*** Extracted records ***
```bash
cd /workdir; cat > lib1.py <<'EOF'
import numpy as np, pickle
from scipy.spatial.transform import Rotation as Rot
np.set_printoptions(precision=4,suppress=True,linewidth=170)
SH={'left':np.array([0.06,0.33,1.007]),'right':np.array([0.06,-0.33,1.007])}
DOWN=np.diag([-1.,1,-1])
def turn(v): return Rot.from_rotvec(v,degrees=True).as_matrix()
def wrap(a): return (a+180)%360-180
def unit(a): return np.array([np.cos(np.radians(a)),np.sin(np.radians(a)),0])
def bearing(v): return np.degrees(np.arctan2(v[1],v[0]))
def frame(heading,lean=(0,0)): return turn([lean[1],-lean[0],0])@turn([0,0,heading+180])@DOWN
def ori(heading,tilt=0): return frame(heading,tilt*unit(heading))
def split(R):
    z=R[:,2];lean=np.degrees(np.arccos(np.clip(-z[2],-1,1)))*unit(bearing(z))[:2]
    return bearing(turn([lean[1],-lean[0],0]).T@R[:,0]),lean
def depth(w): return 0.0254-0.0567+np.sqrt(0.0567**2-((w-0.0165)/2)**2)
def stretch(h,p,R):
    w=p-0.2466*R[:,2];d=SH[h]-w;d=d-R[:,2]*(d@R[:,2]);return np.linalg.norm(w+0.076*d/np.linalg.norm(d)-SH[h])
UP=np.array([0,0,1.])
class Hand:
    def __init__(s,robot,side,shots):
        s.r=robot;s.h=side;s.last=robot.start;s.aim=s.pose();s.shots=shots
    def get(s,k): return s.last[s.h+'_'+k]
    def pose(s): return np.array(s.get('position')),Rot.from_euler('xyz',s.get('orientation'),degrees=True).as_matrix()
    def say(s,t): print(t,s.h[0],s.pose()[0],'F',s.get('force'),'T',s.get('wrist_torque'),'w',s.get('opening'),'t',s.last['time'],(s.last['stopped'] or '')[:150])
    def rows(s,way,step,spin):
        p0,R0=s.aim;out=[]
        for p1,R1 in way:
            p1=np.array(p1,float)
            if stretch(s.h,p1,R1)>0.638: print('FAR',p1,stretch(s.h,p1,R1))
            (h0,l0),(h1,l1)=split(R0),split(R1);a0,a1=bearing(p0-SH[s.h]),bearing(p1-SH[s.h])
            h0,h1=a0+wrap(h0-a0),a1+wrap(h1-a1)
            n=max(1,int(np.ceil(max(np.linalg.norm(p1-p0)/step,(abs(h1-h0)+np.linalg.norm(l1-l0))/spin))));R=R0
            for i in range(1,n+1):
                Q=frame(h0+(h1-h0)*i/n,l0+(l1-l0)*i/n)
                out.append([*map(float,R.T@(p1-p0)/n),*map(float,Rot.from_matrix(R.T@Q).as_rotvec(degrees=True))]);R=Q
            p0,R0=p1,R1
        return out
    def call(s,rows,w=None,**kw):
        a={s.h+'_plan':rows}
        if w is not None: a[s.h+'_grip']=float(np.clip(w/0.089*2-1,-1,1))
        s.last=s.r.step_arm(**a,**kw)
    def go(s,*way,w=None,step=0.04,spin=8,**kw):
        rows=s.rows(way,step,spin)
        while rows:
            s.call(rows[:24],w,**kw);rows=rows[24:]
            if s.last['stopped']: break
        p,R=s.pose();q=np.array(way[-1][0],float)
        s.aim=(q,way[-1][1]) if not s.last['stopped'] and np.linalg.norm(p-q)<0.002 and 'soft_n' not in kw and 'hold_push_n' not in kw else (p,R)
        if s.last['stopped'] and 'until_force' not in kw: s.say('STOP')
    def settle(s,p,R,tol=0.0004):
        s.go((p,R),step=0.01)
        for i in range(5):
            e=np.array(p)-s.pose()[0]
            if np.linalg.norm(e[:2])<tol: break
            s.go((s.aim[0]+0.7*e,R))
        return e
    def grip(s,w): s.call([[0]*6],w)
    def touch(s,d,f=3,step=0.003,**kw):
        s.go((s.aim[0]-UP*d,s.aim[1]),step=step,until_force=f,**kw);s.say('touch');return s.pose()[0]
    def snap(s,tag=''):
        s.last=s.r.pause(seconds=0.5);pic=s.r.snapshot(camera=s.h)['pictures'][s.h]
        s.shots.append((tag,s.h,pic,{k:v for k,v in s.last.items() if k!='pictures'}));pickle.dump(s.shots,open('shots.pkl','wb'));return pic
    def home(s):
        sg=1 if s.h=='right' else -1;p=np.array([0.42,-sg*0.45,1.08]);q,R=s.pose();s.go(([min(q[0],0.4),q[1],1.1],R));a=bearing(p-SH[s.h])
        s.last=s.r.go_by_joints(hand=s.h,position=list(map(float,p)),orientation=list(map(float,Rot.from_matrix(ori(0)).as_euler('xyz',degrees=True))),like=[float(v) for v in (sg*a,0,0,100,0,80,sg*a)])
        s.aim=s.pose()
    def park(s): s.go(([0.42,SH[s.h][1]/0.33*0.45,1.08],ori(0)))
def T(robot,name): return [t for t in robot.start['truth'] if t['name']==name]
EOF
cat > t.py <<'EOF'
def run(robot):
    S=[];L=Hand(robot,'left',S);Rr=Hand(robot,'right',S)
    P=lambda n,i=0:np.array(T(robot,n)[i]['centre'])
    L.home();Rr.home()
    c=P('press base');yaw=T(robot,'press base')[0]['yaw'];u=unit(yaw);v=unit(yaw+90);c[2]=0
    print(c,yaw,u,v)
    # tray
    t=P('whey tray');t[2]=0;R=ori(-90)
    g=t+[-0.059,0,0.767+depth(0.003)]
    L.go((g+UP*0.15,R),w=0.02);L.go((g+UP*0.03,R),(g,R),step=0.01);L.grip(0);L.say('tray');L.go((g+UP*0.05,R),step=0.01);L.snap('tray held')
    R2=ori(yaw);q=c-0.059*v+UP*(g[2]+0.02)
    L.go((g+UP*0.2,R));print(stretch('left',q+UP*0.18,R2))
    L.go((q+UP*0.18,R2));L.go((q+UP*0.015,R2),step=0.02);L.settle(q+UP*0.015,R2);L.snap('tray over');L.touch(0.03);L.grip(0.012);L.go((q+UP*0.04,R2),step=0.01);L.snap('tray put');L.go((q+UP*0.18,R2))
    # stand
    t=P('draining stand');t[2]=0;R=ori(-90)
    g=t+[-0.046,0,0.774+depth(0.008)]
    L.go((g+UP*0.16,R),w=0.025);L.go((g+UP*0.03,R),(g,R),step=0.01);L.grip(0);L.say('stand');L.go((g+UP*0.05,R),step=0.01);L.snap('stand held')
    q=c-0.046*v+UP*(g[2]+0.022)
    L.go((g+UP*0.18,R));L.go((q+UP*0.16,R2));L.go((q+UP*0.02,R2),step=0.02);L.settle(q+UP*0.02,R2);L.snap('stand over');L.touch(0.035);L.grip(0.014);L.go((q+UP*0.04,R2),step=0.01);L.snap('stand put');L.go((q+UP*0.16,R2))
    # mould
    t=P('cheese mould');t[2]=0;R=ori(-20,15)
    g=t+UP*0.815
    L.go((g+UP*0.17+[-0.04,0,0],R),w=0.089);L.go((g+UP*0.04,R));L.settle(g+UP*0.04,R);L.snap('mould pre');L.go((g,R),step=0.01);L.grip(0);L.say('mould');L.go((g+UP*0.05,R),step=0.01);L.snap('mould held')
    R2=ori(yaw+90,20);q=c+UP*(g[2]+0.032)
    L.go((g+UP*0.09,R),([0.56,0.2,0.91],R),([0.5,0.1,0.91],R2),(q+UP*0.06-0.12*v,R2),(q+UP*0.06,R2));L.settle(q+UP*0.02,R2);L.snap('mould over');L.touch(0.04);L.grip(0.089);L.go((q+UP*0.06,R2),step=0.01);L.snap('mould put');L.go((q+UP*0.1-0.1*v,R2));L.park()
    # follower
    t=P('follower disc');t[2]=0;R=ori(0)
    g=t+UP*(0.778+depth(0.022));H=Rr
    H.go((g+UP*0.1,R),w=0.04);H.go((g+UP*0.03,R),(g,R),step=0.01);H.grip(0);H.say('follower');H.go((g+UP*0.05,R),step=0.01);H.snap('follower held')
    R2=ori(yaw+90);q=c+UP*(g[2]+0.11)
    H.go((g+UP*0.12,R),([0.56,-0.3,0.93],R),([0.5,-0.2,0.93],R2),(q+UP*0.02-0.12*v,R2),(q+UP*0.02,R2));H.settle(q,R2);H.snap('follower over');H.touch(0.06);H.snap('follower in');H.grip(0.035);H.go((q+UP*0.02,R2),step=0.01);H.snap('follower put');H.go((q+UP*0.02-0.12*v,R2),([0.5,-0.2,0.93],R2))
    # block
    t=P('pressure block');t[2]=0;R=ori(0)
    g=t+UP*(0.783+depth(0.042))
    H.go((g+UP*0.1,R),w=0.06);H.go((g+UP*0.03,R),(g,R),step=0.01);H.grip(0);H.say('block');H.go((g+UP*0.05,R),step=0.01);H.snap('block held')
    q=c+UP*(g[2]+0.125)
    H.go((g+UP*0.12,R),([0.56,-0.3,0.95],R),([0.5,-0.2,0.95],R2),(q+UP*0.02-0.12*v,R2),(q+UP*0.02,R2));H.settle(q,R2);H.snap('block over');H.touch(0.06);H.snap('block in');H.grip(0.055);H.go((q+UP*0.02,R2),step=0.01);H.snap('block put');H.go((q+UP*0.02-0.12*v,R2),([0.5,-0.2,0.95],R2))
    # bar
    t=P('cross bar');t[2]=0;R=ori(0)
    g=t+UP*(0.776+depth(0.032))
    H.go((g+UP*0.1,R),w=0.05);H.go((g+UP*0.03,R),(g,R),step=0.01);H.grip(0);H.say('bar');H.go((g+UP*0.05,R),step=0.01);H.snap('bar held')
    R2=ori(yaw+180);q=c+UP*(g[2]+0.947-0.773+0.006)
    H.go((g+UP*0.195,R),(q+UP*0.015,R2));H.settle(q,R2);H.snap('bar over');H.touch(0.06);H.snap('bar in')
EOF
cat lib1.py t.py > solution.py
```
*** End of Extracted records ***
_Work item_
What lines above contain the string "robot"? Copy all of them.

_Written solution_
    def __init__(s,robot,side,shots):
        s.r=robot;s.h=side;s.last=robot.start;s.aim=s.pose();s.shots=shots
def T(robot,name): return [t for t in robot.start['truth'] if t['name']==name]
def run(robot):
    S=[];L=Hand(robot,'left',S);Rr=Hand(robot,'right',S)
    P=lambda n,i=0:np.array(T(robot,n)[i]['centre'])
    c=P('press base');yaw=T(robot,'press base')[0]['yaw'];u=unit(yaw);v=unit(yaw+90);c[2]=0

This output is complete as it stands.